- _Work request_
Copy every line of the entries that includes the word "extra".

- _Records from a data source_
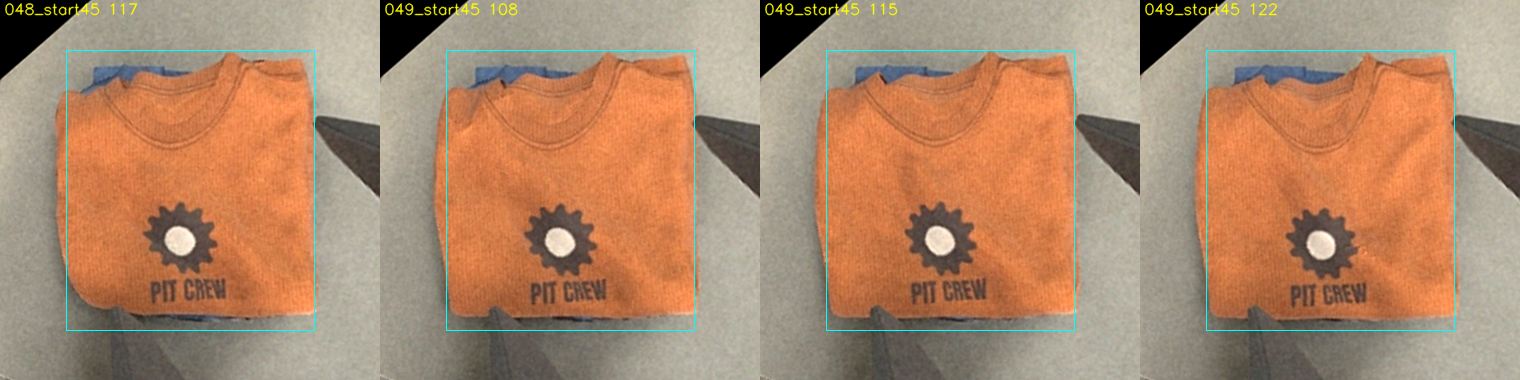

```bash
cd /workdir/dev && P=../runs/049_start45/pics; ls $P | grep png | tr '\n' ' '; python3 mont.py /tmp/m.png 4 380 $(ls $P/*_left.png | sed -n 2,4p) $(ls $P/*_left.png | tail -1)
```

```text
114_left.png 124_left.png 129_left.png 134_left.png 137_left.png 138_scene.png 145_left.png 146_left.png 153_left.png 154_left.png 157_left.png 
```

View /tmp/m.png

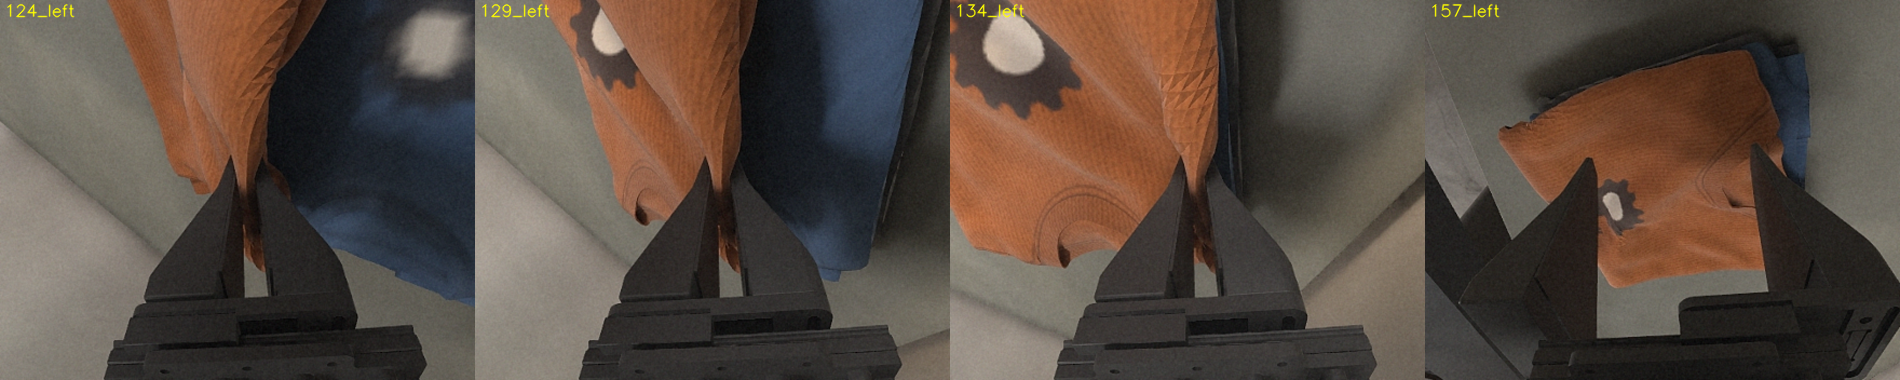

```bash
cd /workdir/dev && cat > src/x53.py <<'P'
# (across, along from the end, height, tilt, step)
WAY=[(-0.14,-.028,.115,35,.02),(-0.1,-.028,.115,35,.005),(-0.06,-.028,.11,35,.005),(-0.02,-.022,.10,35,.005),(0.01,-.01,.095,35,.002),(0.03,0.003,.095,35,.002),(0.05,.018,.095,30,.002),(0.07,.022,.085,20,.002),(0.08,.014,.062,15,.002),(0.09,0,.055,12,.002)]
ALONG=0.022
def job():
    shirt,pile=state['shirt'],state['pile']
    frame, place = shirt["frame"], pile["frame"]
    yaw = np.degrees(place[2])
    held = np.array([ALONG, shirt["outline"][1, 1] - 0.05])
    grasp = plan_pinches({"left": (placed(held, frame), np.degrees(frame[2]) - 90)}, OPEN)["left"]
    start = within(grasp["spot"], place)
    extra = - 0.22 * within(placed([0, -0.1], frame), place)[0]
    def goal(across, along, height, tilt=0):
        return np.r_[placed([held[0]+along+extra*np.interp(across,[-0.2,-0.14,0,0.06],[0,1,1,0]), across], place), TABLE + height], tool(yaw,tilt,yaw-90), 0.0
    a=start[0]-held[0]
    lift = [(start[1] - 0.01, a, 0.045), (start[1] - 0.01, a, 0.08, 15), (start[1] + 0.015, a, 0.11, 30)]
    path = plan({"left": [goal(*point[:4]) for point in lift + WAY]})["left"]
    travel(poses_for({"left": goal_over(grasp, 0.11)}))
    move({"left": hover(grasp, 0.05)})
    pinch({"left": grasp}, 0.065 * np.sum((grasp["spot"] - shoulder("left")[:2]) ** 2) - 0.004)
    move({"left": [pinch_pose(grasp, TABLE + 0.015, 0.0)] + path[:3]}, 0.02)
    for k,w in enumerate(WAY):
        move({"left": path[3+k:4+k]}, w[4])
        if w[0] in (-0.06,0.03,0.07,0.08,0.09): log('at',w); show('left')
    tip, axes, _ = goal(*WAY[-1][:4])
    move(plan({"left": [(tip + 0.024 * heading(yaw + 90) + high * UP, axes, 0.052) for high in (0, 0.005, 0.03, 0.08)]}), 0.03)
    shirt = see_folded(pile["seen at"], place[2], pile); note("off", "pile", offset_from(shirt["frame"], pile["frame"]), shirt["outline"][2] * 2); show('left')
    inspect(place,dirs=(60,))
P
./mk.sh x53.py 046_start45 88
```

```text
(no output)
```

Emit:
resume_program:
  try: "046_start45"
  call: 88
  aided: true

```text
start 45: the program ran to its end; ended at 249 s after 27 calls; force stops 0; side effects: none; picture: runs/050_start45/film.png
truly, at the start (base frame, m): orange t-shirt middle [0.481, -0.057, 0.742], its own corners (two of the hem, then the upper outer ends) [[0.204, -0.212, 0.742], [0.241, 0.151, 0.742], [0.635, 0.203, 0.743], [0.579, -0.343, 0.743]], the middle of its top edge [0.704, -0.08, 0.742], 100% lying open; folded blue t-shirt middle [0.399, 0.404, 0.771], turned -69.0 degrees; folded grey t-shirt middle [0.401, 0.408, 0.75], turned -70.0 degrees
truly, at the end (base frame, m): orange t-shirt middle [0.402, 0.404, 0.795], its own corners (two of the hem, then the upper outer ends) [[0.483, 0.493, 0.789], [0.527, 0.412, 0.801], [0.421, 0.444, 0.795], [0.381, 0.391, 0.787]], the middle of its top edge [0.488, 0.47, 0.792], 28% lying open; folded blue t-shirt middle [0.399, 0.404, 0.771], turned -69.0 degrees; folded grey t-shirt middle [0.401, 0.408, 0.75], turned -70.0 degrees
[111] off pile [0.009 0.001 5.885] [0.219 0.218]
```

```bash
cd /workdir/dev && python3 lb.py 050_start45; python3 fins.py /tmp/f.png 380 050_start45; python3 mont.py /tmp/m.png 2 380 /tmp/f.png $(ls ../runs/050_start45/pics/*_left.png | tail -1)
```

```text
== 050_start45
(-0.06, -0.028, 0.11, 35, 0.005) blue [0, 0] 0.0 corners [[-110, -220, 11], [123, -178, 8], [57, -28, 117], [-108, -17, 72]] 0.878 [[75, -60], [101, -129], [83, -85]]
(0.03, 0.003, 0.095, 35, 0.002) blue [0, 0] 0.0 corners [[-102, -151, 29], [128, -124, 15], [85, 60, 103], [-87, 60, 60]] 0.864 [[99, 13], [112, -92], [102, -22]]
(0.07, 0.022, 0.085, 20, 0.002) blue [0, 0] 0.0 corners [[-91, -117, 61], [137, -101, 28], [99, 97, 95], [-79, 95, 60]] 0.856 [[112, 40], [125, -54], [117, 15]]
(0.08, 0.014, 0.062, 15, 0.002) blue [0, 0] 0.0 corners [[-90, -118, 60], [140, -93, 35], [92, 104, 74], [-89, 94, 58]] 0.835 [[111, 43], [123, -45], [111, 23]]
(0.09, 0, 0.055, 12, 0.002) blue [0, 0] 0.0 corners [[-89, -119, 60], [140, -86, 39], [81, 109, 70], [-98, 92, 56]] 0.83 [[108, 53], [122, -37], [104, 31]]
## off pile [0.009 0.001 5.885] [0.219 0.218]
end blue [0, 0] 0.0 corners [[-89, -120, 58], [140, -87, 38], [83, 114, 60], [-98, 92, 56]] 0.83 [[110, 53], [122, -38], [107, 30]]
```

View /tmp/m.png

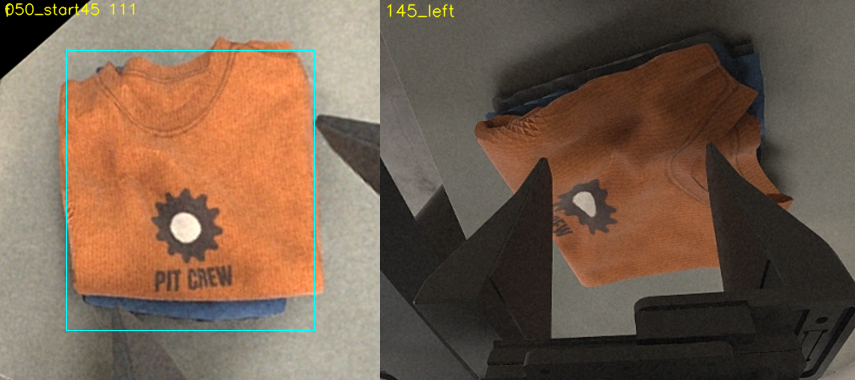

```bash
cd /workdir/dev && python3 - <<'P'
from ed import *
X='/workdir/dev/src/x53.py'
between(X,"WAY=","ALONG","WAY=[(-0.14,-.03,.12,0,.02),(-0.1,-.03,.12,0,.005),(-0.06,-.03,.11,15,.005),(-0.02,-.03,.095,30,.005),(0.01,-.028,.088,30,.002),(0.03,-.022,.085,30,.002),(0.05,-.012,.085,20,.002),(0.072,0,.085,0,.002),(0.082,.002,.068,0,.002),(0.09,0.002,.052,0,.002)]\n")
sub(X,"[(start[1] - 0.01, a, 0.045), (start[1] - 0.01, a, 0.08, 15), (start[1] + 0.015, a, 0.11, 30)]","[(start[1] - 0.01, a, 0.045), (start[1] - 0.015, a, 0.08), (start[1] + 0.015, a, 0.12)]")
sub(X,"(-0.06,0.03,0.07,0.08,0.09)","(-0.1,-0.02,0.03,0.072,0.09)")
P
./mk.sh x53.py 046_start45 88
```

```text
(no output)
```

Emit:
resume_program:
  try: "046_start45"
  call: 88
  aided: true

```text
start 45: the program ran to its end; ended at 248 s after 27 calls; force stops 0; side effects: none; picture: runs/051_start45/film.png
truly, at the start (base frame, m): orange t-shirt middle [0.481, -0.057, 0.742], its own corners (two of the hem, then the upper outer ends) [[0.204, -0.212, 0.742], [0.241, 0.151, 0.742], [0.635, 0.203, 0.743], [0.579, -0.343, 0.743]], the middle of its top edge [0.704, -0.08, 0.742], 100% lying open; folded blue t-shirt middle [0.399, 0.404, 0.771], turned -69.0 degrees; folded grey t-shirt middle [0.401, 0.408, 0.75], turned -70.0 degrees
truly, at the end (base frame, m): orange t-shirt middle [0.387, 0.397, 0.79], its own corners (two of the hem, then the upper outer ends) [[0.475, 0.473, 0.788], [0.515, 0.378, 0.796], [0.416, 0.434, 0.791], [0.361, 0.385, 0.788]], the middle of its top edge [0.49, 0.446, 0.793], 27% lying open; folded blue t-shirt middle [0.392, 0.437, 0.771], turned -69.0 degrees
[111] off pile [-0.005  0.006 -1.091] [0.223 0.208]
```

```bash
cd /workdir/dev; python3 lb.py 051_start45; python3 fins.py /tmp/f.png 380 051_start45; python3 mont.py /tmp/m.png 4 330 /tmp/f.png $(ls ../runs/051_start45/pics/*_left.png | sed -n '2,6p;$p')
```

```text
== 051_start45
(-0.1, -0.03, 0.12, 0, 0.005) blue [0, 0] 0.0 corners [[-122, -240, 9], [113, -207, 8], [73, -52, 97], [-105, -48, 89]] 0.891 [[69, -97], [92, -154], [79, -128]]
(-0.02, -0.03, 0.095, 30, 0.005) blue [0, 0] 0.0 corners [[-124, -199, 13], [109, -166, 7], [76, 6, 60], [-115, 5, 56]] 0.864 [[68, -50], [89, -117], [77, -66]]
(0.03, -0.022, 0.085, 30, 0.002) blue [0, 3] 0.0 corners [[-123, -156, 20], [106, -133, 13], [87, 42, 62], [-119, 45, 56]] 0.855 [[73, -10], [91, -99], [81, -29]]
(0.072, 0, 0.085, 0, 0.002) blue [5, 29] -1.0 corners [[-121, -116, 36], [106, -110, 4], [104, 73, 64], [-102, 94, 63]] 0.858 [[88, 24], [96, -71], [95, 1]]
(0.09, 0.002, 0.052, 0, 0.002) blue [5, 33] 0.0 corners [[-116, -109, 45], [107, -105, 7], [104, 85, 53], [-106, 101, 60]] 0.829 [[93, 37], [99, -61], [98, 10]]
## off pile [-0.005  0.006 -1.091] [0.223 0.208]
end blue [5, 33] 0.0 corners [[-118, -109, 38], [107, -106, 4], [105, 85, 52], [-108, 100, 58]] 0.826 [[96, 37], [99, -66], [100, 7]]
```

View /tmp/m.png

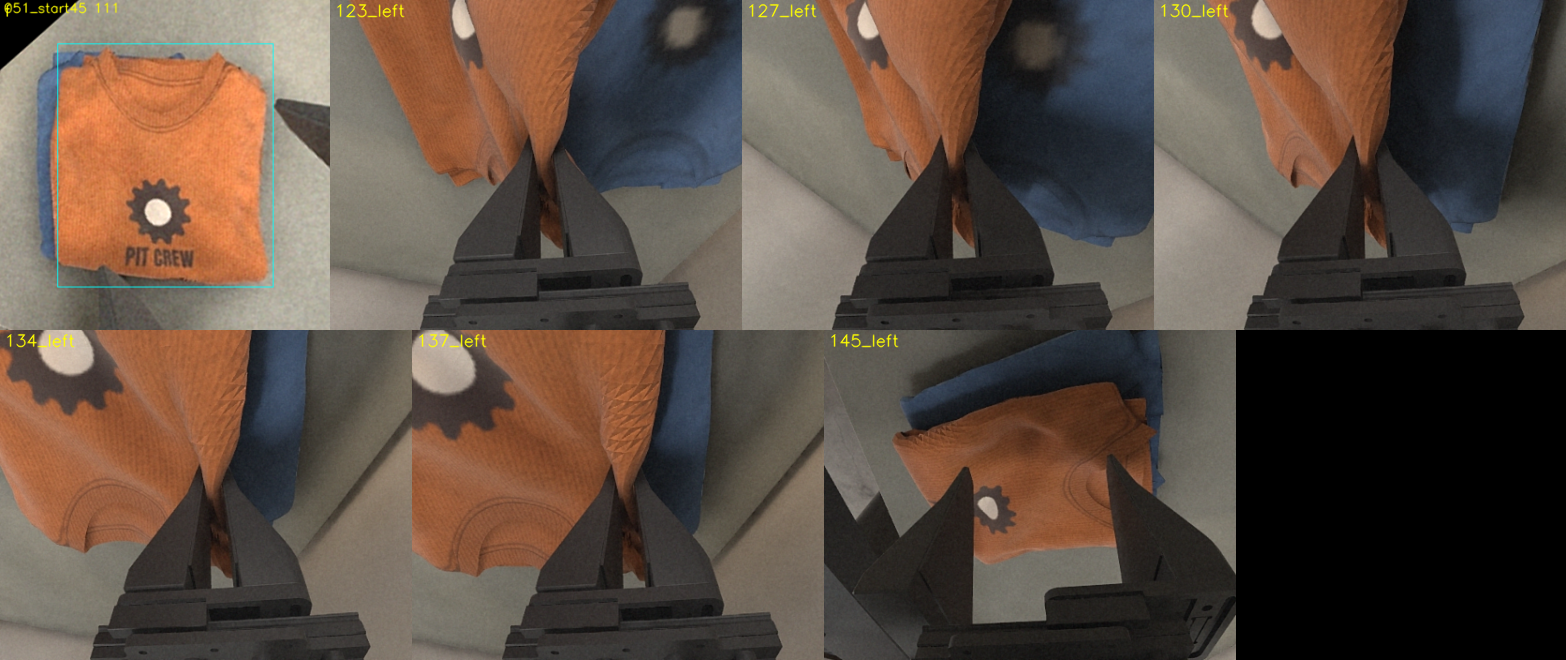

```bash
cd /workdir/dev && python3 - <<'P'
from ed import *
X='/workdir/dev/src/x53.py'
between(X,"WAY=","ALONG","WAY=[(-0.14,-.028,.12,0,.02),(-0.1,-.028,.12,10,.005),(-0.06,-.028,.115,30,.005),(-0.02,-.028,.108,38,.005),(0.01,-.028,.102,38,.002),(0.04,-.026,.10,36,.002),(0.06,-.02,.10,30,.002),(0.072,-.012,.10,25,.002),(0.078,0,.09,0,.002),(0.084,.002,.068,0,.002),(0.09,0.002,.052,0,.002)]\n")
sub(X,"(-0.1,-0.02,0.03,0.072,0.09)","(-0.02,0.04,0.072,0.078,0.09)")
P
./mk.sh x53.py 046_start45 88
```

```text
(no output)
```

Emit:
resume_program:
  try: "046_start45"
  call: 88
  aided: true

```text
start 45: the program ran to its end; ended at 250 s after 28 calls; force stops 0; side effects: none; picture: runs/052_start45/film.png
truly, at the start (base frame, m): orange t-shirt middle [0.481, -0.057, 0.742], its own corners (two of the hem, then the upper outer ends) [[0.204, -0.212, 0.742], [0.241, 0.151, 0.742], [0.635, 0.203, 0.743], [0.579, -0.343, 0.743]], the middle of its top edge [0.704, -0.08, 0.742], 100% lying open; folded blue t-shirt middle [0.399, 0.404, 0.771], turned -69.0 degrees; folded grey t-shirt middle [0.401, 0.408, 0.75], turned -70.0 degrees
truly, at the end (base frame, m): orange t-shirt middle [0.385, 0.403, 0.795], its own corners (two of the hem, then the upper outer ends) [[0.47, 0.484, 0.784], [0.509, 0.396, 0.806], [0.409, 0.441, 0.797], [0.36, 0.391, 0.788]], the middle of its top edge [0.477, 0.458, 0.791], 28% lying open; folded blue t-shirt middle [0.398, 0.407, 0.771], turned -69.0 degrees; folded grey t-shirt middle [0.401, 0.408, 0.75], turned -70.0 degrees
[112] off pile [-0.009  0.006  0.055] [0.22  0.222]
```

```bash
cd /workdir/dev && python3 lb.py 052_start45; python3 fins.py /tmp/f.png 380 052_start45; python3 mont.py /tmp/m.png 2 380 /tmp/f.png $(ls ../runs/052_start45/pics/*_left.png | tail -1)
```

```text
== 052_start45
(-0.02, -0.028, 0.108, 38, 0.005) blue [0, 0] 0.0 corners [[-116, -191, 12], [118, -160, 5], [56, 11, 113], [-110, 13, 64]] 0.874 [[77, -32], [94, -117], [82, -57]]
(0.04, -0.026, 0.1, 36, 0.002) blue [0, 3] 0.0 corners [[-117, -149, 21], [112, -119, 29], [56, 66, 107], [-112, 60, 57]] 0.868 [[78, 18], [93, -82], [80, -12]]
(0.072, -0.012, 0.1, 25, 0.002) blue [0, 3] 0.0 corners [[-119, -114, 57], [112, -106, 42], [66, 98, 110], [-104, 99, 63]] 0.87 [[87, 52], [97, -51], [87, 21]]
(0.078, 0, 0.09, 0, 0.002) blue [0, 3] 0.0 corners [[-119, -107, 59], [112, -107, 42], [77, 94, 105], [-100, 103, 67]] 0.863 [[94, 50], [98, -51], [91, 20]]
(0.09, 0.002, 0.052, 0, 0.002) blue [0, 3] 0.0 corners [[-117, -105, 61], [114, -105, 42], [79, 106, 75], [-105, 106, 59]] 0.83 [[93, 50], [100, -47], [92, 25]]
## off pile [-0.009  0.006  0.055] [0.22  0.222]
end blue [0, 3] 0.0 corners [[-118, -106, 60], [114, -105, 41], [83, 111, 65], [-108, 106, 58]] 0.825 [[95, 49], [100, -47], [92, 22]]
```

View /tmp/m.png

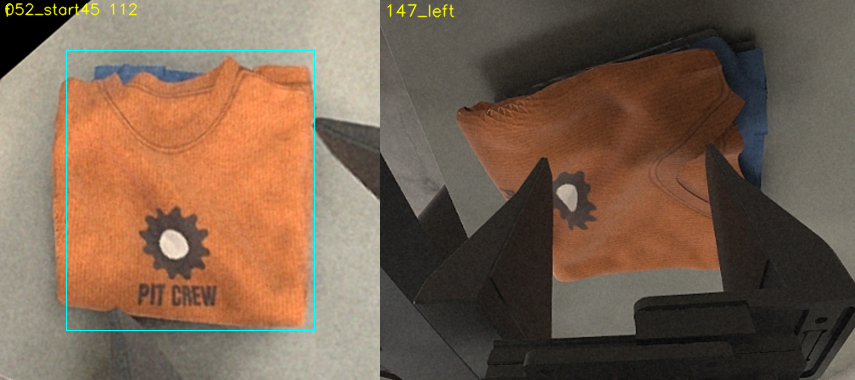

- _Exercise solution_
    extra = - 0.22 * within(placed([0, -0.1], frame), place)[0]
        return np.r_[placed([held[0]+along+extra*np.interp(across,[-0.2,-0.14,0,0.06],[0,1,1,0]), across], place), TABLE + height], tool(yaw,tilt,yaw-90), 0.0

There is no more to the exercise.